Augmented Reality Lag: Latency and Technical Solutions

Published on June 10, 2026 | Translated from Spanish

The offset in Augmented Reality, known as drift or jitter, represents the discrepancy between the physical world and the overlaid digital objects. This phenomenon breaks the illusion of immersion and causes visual fatigue in the user. Its causes are technical and originate from the system's inability to synchronize the perception of the environment with the rendering of graphics in real time.

Diagram of offset between virtual object and real environment in AR, with latency and correction arrows

Causes of Offset: Latency and Occlusion 🧩

Latency is the main enemy of stable AR. A delay of just 20 milliseconds between the camera movement and the virtual object update generates a noticeable offset. Added to this is poor calibration of inertial sensors (IMU) and poor occlusion management, where a virtual object should be hidden behind a real one but is incorrectly superimposed. In sectors like industrial maintenance, this error can lead to poorly positioned instructions, causing operational failures. In retail, it prevents the customer from correctly visualizing a piece of furniture in their living room, ruining the shopping experience.

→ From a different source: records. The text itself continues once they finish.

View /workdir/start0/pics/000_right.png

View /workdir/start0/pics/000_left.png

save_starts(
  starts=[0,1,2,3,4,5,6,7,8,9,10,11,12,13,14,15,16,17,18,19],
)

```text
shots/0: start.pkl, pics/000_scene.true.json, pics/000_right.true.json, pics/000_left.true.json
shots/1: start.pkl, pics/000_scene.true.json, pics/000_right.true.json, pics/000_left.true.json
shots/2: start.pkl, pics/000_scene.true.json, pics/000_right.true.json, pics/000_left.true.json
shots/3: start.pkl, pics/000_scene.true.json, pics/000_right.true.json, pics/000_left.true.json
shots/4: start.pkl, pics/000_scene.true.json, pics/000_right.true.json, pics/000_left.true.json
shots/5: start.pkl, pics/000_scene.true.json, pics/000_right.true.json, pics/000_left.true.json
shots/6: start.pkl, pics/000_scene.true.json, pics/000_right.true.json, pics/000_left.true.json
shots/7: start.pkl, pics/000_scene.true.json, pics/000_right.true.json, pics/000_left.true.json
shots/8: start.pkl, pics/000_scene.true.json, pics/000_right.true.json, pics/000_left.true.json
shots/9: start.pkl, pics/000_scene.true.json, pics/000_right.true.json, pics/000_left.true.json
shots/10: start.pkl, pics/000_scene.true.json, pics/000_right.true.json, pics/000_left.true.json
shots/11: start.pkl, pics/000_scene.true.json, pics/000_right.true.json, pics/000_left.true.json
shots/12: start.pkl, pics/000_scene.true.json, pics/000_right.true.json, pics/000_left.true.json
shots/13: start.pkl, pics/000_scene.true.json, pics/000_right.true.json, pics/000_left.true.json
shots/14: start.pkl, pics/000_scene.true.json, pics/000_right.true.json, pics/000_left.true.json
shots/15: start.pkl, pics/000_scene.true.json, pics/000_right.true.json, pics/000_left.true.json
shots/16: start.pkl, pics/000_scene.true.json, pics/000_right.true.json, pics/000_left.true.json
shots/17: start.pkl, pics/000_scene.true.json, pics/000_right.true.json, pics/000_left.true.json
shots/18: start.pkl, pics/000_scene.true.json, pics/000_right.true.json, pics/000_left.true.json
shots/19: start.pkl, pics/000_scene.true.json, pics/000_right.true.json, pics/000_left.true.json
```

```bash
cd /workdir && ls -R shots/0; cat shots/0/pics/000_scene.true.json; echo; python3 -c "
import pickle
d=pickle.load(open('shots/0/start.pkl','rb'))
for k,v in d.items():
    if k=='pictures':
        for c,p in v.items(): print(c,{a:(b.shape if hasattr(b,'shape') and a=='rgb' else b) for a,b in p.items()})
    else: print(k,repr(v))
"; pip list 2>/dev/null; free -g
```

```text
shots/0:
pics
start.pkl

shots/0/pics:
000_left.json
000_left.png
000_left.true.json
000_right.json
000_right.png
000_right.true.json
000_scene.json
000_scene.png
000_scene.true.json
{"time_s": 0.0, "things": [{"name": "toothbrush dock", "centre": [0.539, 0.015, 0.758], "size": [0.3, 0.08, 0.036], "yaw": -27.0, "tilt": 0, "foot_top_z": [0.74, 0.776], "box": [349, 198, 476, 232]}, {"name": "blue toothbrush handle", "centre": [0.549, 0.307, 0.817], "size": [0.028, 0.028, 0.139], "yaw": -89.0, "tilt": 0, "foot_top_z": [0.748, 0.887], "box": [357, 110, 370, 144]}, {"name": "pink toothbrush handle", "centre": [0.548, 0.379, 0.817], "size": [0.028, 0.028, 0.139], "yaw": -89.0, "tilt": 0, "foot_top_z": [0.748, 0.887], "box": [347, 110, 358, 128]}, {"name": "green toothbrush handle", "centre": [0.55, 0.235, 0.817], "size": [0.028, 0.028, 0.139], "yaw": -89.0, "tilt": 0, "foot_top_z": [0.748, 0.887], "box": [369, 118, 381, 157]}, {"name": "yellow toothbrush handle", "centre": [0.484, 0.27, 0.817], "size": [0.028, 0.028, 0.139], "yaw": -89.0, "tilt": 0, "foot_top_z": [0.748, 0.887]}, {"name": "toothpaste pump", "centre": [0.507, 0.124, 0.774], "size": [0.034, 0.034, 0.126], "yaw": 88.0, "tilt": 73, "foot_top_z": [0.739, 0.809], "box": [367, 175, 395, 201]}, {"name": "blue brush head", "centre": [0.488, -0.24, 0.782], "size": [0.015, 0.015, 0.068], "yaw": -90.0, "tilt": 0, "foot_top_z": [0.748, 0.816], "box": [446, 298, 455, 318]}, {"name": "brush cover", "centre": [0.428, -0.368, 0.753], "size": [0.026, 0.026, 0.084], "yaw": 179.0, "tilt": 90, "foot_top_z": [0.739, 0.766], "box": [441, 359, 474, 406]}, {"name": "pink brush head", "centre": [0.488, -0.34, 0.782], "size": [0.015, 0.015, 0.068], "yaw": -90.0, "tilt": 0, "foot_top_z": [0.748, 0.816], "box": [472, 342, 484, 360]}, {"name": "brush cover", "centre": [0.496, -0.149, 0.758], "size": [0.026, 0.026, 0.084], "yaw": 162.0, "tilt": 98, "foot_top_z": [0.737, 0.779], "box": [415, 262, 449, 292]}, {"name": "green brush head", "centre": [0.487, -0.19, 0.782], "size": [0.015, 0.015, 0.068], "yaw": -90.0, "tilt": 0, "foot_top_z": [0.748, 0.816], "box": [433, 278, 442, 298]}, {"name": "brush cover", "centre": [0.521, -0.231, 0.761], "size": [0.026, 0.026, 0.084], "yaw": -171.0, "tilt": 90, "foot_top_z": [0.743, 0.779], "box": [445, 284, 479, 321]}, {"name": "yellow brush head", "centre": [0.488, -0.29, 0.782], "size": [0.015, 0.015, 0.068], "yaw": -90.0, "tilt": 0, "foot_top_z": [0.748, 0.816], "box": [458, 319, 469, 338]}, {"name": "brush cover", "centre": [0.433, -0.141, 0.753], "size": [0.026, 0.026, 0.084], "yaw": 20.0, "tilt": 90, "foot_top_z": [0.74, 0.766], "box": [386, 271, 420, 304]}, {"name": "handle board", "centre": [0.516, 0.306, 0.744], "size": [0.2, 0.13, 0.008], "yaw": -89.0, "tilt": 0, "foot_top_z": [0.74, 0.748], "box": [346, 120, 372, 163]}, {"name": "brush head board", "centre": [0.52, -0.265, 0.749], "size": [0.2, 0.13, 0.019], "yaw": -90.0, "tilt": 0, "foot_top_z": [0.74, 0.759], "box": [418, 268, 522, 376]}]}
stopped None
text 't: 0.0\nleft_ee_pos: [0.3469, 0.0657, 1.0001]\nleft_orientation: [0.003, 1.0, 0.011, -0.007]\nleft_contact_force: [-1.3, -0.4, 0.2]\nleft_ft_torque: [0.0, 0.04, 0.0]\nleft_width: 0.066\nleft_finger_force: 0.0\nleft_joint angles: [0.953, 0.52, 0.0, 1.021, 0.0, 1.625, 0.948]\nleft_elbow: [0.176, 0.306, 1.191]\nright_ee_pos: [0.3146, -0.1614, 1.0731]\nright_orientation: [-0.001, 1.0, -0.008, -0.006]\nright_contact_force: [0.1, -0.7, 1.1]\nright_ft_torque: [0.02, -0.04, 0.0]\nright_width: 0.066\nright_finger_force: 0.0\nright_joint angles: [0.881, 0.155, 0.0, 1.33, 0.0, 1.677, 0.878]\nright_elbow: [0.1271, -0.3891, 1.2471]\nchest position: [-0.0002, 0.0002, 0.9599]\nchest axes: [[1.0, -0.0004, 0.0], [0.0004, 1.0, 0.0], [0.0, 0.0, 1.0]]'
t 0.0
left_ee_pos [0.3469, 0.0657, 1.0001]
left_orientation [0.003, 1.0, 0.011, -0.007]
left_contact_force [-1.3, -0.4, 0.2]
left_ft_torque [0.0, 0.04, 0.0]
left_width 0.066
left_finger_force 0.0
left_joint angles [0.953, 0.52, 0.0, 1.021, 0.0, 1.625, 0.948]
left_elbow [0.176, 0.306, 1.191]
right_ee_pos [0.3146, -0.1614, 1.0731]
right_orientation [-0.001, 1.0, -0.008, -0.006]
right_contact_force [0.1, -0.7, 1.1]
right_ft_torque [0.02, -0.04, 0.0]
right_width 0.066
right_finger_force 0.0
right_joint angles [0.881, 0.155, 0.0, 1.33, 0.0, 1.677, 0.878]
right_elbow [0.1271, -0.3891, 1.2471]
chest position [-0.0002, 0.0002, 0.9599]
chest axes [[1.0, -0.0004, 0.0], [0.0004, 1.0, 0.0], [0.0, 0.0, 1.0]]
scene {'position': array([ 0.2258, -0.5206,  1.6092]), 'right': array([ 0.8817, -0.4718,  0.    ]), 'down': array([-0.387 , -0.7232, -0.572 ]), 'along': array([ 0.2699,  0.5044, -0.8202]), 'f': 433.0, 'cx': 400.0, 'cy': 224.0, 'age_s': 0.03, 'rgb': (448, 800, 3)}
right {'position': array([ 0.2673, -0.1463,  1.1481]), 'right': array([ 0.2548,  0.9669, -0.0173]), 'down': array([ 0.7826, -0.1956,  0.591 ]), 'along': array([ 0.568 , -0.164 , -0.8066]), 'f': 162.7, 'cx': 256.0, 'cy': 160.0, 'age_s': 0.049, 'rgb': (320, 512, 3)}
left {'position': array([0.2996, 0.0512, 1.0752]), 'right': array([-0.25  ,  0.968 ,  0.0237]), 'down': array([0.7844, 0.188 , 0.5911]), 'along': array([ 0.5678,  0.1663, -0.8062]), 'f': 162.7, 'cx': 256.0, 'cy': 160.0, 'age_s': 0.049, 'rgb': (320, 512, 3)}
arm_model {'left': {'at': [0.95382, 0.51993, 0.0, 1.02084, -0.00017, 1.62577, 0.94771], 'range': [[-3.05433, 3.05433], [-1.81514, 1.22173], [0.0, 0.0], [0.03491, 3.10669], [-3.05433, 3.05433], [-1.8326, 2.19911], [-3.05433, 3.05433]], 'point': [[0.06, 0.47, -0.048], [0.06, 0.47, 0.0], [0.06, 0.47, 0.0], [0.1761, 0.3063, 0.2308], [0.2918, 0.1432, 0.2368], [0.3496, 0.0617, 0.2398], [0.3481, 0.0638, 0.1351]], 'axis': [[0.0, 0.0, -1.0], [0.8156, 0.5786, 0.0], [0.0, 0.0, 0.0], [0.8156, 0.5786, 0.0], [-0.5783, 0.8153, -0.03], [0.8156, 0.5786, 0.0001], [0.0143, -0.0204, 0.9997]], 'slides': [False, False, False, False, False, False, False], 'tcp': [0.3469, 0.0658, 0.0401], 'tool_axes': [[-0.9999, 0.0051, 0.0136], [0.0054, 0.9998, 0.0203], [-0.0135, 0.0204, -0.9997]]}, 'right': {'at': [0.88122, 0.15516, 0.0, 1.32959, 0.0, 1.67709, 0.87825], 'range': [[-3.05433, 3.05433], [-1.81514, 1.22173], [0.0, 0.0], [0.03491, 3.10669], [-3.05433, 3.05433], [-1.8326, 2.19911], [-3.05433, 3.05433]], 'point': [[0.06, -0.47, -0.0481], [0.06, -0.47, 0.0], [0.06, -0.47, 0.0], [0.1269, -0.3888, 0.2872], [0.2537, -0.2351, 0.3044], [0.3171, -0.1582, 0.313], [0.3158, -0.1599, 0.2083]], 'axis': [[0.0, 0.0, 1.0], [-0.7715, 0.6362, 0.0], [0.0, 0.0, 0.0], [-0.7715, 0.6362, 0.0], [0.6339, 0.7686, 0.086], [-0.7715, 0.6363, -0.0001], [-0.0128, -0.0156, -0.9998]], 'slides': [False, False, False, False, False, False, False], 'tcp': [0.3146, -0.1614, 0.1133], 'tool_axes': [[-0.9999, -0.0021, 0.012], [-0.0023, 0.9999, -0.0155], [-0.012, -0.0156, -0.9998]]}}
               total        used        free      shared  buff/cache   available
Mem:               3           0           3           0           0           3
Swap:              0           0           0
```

The Path Towards Convincing AR 🚀

Current solutions focus on SLAM (Simultaneous Localization and Mapping) systems and sensor fusion (camera, gyroscope, and accelerometer) to predict movements and compensate for latency. The future points to edge computing and the use of 5G networks to reduce latency to nearly zero. Only when the offset becomes imperceptible can AR be naturally integrated into our daily workflows, from remote assistance to pedestrian navigation.

What current technical solutions, such as the use of inertial sensors combined with visual SLAM or prediction via Kalman filters, manage to reduce drift and jitter in Augmented Reality systems for real-time applications?

(PS: AR applied to maintenance lets you see where the fault is... before the machine explodes.)